Le « Made in Italy » à l’heure des choix : entre résilience industrielle et turbulences mondiales
L’industrie textile italienne, pilier incontesté du luxe européen, traverse une zone de turbulences. Selon le dernier rapport « Lo Stato della Moda » présenté par Confindustria Moda, le secteur affiche un bilan en demi-teinte pour l’exercice 2025. Avec un chiffre d’affaires global de 58,39 milliards d’euros, la filière enregistre un léger repli de 2,4 % par rapport à l’année précédente. Si ces chiffres témoignent d’un ralentissement, ils révèlent surtout une mutation profonde du marché mondial où le fleuron transalpin doit redoubler d’agilité pour préserver son hégémonie.
Un export solide malgré des marchés asiatiques et américains en retrait
Le moteur de la mode italienne reste son rayonnement international, avec une propension à l’exportation qui s’établit à 63,3 % du chiffre d’affaires total. Toutefois, le début d’année s’avère complexe sur certains marchés stratégiques hors Union européenne.
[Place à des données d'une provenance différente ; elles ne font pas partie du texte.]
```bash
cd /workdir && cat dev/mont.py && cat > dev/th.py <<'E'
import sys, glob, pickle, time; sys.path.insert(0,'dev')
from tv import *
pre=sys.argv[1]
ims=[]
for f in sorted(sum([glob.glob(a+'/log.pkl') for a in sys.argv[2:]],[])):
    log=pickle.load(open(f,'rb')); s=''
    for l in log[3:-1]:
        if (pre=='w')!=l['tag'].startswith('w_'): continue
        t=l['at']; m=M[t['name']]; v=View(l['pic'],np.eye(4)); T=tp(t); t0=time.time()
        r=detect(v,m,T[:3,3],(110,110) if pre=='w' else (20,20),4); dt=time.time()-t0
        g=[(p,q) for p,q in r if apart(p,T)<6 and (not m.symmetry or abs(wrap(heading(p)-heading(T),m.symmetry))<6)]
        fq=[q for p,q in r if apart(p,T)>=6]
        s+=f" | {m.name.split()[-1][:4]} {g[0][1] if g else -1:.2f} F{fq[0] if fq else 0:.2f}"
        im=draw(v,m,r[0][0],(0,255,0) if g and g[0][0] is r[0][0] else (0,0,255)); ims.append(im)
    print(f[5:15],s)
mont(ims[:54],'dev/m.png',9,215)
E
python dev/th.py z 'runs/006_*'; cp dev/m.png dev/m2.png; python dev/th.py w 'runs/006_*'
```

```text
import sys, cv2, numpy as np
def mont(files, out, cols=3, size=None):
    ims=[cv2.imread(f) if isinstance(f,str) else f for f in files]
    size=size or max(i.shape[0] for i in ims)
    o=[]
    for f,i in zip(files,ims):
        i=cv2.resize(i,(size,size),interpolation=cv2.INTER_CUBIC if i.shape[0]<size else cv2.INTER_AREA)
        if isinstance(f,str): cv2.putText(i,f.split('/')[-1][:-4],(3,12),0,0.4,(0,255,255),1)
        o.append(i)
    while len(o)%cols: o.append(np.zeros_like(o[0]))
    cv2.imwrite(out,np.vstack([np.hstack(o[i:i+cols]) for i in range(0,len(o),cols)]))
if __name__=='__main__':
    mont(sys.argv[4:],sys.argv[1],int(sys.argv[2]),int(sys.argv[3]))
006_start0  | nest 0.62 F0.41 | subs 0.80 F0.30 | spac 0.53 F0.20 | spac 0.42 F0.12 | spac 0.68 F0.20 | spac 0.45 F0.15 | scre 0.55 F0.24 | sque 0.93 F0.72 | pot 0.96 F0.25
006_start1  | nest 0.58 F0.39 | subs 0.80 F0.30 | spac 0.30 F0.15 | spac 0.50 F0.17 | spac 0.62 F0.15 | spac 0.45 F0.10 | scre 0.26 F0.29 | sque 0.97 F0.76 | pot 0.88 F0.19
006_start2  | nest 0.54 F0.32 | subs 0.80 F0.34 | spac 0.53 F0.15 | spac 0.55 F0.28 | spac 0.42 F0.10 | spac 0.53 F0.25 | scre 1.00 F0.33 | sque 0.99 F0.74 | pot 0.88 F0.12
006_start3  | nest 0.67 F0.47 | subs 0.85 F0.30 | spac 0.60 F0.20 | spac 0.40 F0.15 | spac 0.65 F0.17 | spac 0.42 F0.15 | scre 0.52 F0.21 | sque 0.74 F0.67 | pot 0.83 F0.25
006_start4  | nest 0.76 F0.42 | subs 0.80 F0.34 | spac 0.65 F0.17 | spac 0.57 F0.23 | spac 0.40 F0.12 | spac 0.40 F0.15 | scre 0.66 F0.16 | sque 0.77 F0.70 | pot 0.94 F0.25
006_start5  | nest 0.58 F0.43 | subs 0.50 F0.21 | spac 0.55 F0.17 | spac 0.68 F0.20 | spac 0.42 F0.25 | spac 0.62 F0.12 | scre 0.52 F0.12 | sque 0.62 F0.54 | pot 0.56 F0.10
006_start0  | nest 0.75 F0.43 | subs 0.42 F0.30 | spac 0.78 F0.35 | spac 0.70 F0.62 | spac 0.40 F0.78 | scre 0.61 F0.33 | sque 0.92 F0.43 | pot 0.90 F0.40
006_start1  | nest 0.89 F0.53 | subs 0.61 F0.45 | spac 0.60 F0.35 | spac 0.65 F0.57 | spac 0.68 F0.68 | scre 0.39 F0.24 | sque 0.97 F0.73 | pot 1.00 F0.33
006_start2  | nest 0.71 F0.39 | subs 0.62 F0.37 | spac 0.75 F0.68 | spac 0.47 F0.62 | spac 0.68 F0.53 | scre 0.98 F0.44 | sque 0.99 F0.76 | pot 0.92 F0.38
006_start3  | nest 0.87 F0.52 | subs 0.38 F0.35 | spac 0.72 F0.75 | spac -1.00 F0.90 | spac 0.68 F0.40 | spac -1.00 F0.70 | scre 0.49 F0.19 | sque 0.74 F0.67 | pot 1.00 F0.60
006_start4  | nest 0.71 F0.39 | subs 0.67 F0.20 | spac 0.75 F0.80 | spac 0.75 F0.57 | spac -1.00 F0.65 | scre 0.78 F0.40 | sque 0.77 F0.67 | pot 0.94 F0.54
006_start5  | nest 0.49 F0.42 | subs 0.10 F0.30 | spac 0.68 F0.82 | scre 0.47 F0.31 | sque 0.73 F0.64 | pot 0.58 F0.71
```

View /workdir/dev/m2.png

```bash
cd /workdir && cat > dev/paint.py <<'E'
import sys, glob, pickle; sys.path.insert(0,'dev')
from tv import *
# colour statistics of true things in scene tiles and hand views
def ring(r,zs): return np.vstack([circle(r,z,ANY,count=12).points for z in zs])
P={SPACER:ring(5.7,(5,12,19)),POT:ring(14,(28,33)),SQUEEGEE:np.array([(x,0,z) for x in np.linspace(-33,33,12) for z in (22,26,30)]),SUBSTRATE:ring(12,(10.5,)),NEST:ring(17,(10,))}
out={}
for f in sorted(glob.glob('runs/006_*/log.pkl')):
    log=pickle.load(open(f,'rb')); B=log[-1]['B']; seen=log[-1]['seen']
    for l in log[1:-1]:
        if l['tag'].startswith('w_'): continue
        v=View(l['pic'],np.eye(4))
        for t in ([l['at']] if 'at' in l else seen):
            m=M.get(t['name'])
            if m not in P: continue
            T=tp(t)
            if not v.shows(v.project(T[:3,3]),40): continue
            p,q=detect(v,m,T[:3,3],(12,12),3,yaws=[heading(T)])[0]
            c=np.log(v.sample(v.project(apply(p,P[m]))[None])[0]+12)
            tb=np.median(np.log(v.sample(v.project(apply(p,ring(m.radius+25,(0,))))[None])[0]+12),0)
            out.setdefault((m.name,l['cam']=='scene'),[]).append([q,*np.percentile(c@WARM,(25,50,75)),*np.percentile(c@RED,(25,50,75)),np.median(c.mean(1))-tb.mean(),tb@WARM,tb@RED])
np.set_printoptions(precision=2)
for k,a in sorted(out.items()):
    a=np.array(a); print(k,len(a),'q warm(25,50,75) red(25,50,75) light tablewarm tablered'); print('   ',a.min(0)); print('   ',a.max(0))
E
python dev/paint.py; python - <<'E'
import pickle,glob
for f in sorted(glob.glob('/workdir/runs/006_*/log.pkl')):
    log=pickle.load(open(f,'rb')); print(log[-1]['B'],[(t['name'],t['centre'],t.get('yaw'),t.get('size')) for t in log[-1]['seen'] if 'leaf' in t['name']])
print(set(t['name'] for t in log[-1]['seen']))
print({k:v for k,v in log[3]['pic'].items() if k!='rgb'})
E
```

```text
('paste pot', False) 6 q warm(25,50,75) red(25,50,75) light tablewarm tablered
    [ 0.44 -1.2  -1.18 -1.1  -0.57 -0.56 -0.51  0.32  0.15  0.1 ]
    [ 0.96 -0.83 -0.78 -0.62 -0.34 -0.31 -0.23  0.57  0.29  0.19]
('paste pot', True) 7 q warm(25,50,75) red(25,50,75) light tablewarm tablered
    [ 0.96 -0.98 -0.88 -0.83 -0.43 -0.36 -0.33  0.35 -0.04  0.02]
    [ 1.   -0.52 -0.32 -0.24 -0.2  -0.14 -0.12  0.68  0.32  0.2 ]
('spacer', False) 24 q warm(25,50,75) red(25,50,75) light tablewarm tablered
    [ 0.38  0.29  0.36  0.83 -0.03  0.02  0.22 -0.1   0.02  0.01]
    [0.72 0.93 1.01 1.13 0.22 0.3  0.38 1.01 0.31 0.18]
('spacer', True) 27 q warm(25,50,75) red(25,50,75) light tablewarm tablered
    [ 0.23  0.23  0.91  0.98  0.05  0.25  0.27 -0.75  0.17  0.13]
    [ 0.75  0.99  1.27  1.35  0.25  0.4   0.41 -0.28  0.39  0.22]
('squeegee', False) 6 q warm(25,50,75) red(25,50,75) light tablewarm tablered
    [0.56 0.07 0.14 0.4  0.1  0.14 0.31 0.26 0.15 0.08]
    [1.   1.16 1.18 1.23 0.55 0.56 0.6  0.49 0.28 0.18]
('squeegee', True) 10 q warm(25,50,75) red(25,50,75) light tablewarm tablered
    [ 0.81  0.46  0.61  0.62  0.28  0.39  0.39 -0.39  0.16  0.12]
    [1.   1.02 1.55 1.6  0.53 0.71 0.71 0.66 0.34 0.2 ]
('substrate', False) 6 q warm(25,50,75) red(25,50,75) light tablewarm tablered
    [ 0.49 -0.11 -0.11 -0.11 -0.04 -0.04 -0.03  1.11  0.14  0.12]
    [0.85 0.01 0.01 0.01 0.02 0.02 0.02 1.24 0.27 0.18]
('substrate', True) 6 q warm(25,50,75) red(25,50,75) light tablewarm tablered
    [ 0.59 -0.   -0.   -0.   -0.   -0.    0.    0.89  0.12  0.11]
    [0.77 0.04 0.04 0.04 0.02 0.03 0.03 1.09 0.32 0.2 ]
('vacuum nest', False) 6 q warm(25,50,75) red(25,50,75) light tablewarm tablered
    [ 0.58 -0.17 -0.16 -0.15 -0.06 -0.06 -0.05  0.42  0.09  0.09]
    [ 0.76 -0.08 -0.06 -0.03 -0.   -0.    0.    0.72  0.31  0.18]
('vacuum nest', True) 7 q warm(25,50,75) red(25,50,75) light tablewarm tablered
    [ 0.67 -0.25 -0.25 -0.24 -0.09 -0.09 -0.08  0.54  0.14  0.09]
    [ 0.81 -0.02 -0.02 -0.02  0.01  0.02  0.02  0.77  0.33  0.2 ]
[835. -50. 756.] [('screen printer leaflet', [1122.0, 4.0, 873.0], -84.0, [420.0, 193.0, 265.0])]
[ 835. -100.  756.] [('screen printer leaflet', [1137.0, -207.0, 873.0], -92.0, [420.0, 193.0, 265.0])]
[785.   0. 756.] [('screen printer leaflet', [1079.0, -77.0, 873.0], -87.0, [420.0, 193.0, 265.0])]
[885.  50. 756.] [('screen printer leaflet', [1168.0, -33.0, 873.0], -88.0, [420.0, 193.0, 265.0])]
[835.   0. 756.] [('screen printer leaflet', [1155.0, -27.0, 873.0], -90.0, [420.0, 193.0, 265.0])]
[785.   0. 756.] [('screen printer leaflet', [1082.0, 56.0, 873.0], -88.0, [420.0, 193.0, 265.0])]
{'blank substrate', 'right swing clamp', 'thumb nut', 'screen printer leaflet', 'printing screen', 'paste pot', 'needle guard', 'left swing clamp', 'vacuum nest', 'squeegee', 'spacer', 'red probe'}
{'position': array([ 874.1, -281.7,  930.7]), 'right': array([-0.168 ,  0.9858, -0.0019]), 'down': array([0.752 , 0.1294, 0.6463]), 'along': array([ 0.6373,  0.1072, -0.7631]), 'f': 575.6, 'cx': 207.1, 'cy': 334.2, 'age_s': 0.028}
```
Luca Sburlati, président de Confindustria Moda, tire la sonnette d’alarme sur des baisses significatives : le Japon et les États-Unis reculent de 10 %, tandis que la Corée du Sud affiche une chute brutale de 25 %. Malgré cette conjoncture, la balance commerciale demeure largement excédentaire, dépassant les 10,4 milliards d’euros, confirmant que le textile, couplé au cuir, reste l’un des contributeurs majeurs à la richesse nationale italienne.
Sauvegarder la filière : le défi du « Bello e Ben Fatto »
Au-delà des chiffres, c’est l’intégrité même de l’écosystème productif qui préoccupe les acteurs du secteur. Avec 37 331 entreprises et plus de 372 000 employés, l’Italie assure à elle seule 30 % de la production textile de l’Union européenne. Le segment de l’habillement demeure le poumon économique du système, générant près de 69 % du chiffre d’affaires global. Pour Luca Sburlati, l’enjeu est désormais de protéger chaque maillon de cette chaîne de valeur unique. Face à une Chine qui mise sur ses propres marques et des États-Unis marqués par des tensions douanières, le modèle italien doit rester ancré dans son ADN : le « beau et bien fait », tout en s’adaptant aux nouvelles exigences géopolitiques.
Intelligence artificielle et durabilité : les nouveaux leviers de croissance
Pour rebondir, l’industrie mise sur deux piliers stratégiques : l’innovation technologique et la transition écologique. L’entrée officielle de la mode comme actif stratégique au sein de l’Institut italien pour l’Intelligence Artificielle marque un tournant historique. Cette intégration de l’IA, perçue comme un outil de compétitivité, s’accompagne d’un engagement accru vers la durabilité, désormais considérée comme un levier de valorisation du patrimoine industriel. Enfin, l’avenir semble se dessiner à travers une nouvelle génération de talents : les inscriptions dans les instituts techniques sont en hausse, signe que les métiers d’excellence de la mode retrouvent de l’attrait auprès de la jeunesse italienne, prête à relever les défis de demain.